De nouvelles analyses
Certaines pistes de recherche actuelles s’appuient sur des travaux scientifiques et proposent des angles nouveaux.
Parmi les matériaux à exploiter se trouve la masse de lettres signées Jack l’Éventreur. La première de ces lettres est célèbre, adressée à « Dear Boss », le 25 septembre 1888. Sur un ton provocateur et théâtral, l’auteur y nargue la police et annonce d’autres meurtres. Depuis quelques années, la linguistique « forensique », discipline nouvelle, s’est penchée sur cette lettre et sur celles qui suivirent, notamment sur les trois qui semblent à l’analyse émaner de la même plume, « Saucy Jacky », le 1er octobre, et « From Hell », le 15 octobre.
Ces trois lettres ont été reçues avant que l’affaire ne soit rendue publique et sont donc les plus intéressantes. Les linguistes ont néanmoins étudié tous les textes prétendument écrits par « Jack l’Éventreur » afin de déterminer s’ils avaient été rédigés par la même personne. Un corpus Jack the Ripper a été compilé à partir des 209 textes comportant au total 17 643 mots. Andrea Nini de l’Université de Manchester a notamment fait progresser la question avec les outils numériques de la stylométrie.
On rappellera ici que, en fait, Jack l’Éventreur n’est pas le nom de l’assassin, mais celui de l’auteur de la première lettre, très probablement écrite par un journaliste au moment des faits et envoyée, non pas à la police mais, élément révélateur, à une agence de presse londonienne, la Central News Agency.
Toujours dans le domaine de la science forensique, les progrès en matière de recherche d’ADN ont semblé un temps de nature à élucider l’affaire. L’étude d’un ADN, prélevé sur le châle taché retrouvé près du corps d’une victime (Catherine Eddowes) et récupéré par un inspecteur de police de l’époque, a été confiée à Jari Louhelainen, biochimiste de l’Université John-Moores de Liverpool en collaboration avec David Miller, spécialiste de la reproduction à l’Université de Leeds. Ils ont extrait du châle de l’ADN mitochondrial et ont décelé une correspondance (« match ») entre une descendante de la victime et celle d’un suspect déjà bien repéré, un immigré polonais (Kosminski).

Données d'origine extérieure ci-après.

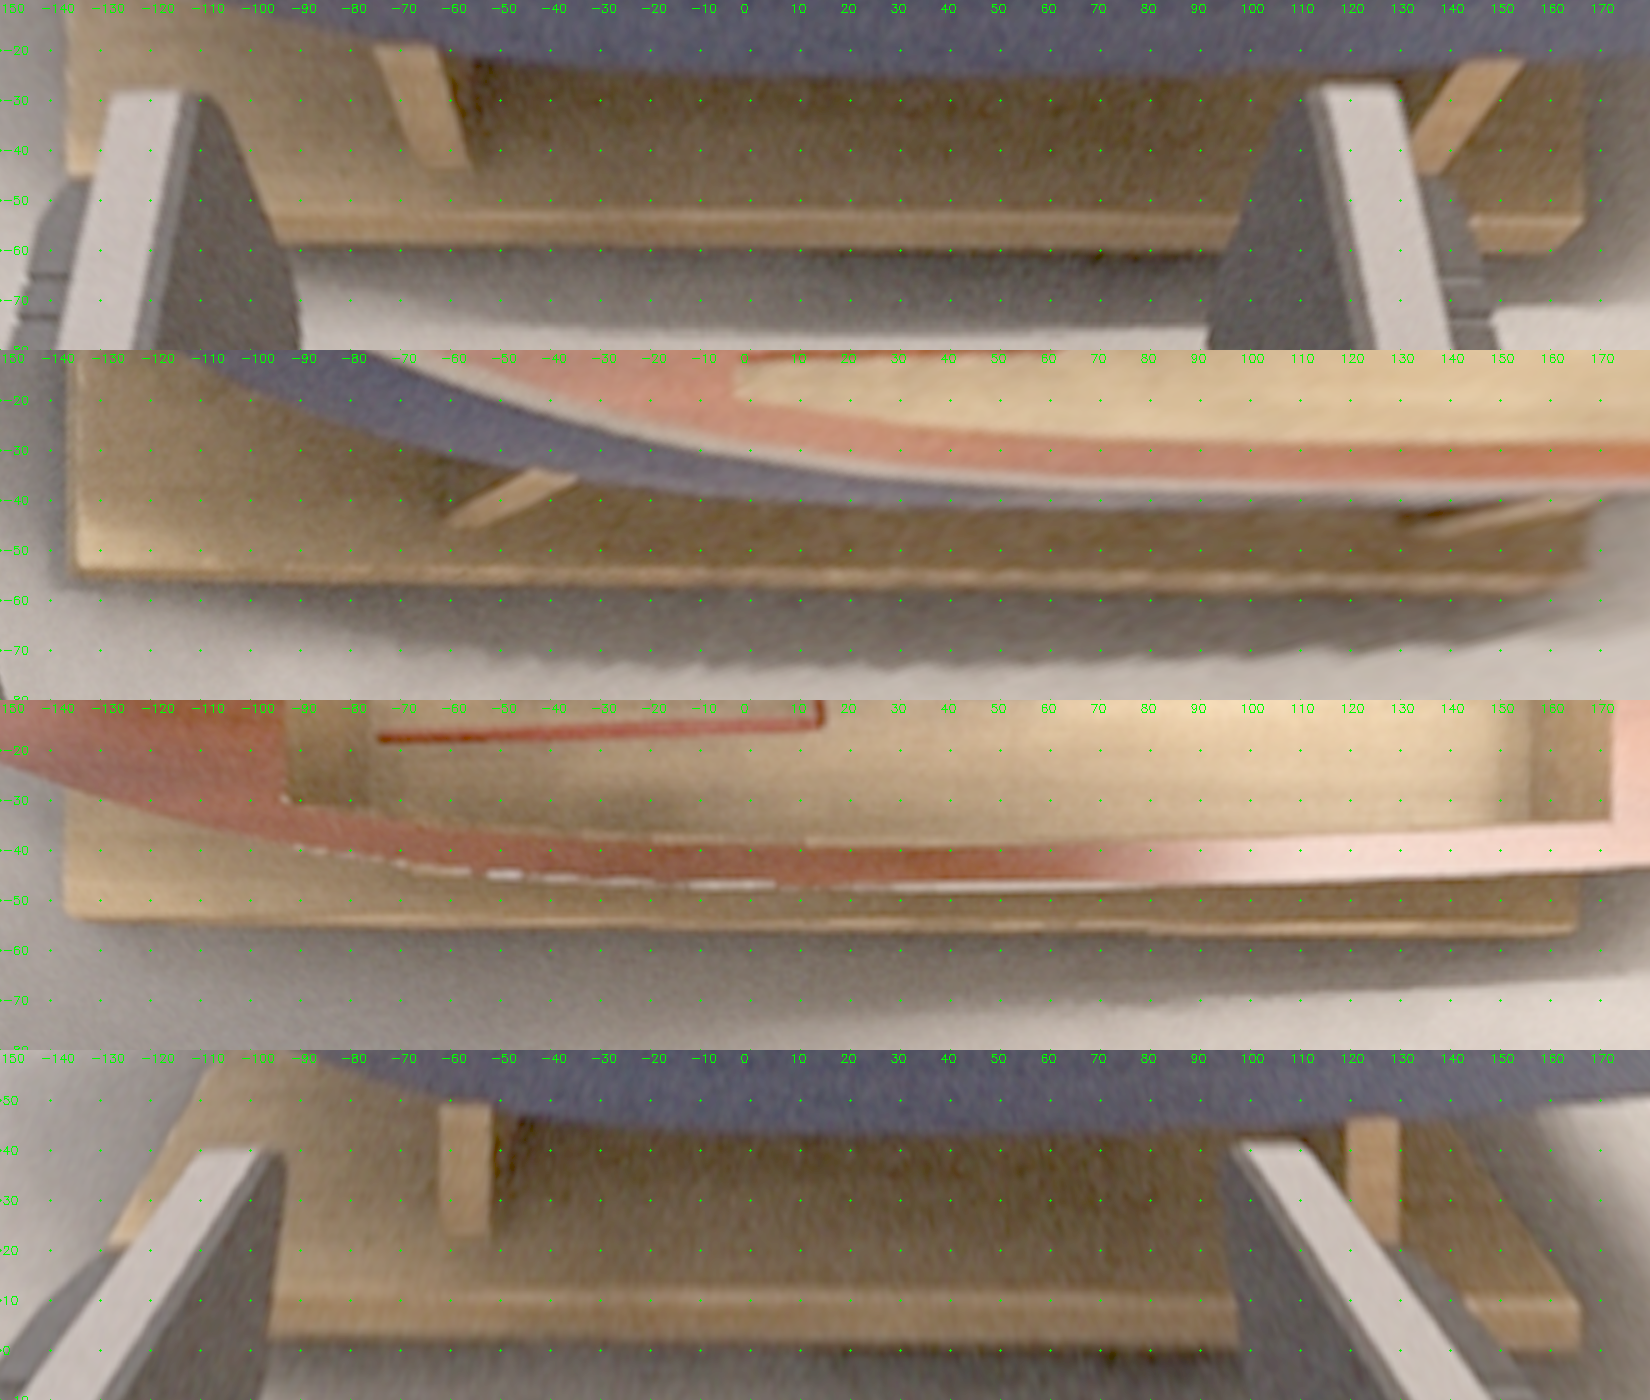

Russell Edwards, le commanditaire de ces recherches et actuel propriétaire du châle, a présenté cette découverte dans son livre Naming Jack the Ripper, paru en 2014. Mais d’autres spécialistes soulignent la provenance plutôt douteuse du morceau de tissu (a-t-il réellement été récupéré sur le lieu du crime ?) et le fait qu’il ait été beaucoup manipulé pendant plus d’un siècle. Aucune certitude ne peut en fait être tirée de ces analyses ADN.
D’autres tentatives, telles celle de la romancière Patricia Cornwell, à partir d’échantillons d’ADN prélevés sur un timbre et sur des enveloppes, et mettant en cause le peintre Walter Sickert, ont été largement diffusées dans deux de ses livres dont Ripper : The Secret Life of Walter Sickert (2017), mais elles n’ont pas convaincu la plupart des experts.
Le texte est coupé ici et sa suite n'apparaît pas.